FIG. 3 is a schematic partial cross-sectional side view of the wellhead equipment 14, illustrating the casing spool 50 supporting a rotating casing hanger 100 within the bore 56 of the casing spool 50. As mentioned above, the rotating casing hanger 100 is configured to enable rotation of the casing 16 after the casing 16 is landed within the wellbore 24. That is, once the casing 16 is in place within the wellbore 24 and suspended by the rotating casing hanger 100, the rotating casing hanger 100 may enable rotation of the casing 16. For example, the casing hanger 100 may be abutted against the casing spool 50 to land the casing 16, and then the casing 16 may be rotated by rotating components of the casing hanger 100 to facilitate certain operations. Indeed, the casing 16 may be rotated as cement 26 is pumped through the casing 16 and into the wellbore 24, thereby improving the efficiency and/or effectiveness (e.g., cement bond) of the cementing process (e.g., securing the casing 16 within the wellbore 24 with the cement 26).

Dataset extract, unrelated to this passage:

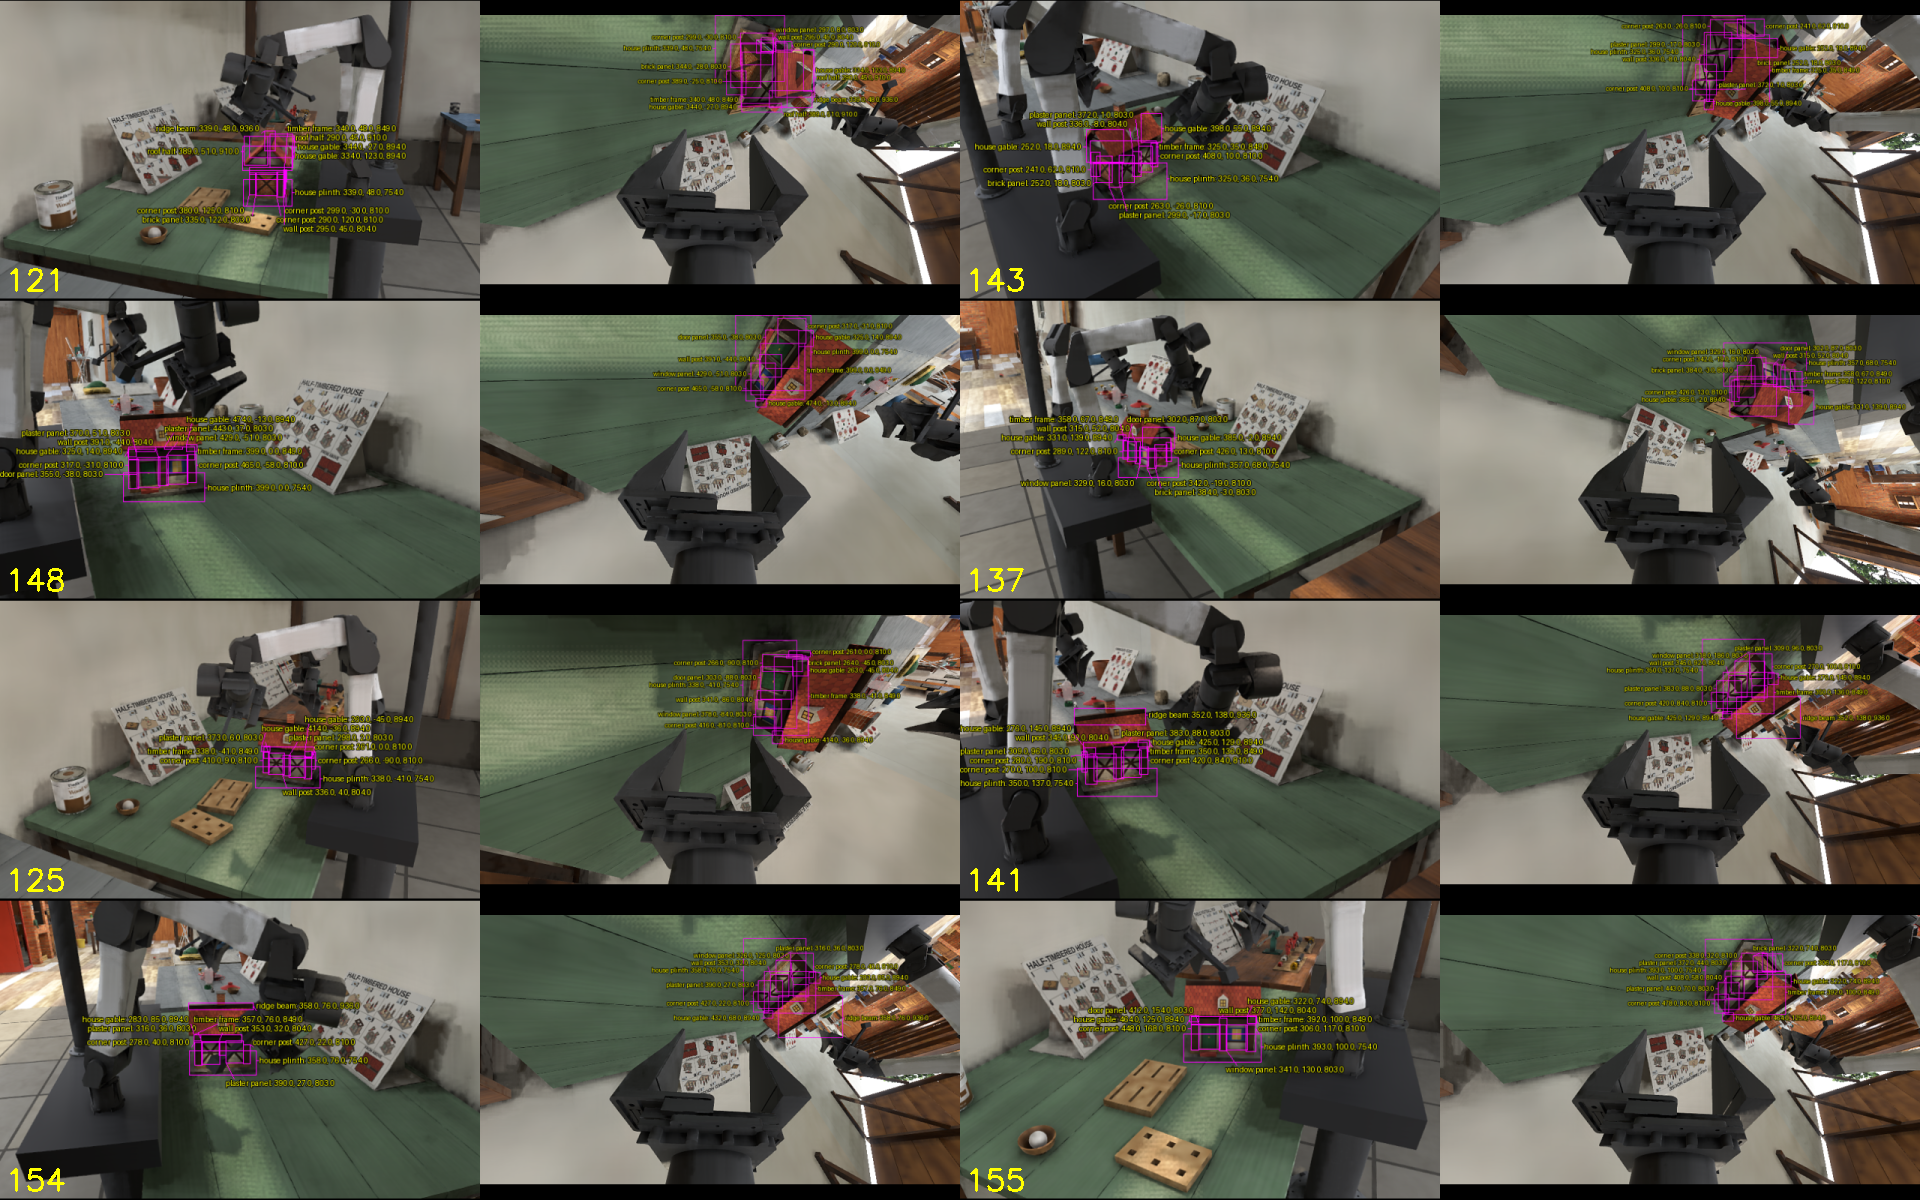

In the illustrated embodiment, the rotating casing hanger 100 include a housing 102 and a casing hanger body 104. In certain embodiments, the housing 102 and the casing hanger body 104 may be made from steel or other metal. As shown, the housing 102 surrounds and supports the casing hanger body 104. Additionally, the housing 102 of the rotating casing hanger 100 is engaged with and supported by the casing spool 50. That is, the housing 102 abuts the load shoulder 54 of the casing spool 50 such that the casing spool 50 may support the weight of the rotating casing hanger 100 and any casing 16 held by the rotating casing hanger 100. Furthermore, the housing 102 may comprise multiple components. For example, in the illustrated embodiment, the housing 102 includes a lower portion 106 and an upper portion 108. Additionally, a seal 110 is captured between the lower portion 106 of the housing 102, the upper portion 108 of the housing 102, and the casing spool 50. More specifically, the seal 110 is captured between the lower portion 106 and the upper portion 108, and the seal 118 is configured to abut the casing spool 50 when the rotating casing hanger 100 is landed in the bore 56 of the casing spool 50. In certain embodiments, the seal 110 may be an elastomer seal, an O-ring, or other seal. As discussed below, the seal 110 is isolated from the casing hanger body 104, which may be configured for rotation within the housing 102. Consequently, rotation of the casing hanger body 104 within the housing 102 may not result in degradation of the seal 110.

As mentioned above, the casing hanger body 104 is at least partially surrounded by the housing 102 of the rotating casing hanger 100 and is configured to couple to the casing 16 that is lowered into the wellbore 24. For example, the casing hanger body 104 may couple to the casing 16 using a slip type, seal sealing, or mandrel type connection. The casing hanger body 104 also has a passage 112 through which cement 26, production fluid, drilling fluid, or other fluid may flow. Furthermore, the casing hanger body 104 may be configured to couple to other components of the wellhead equipment 14, such as a landing string.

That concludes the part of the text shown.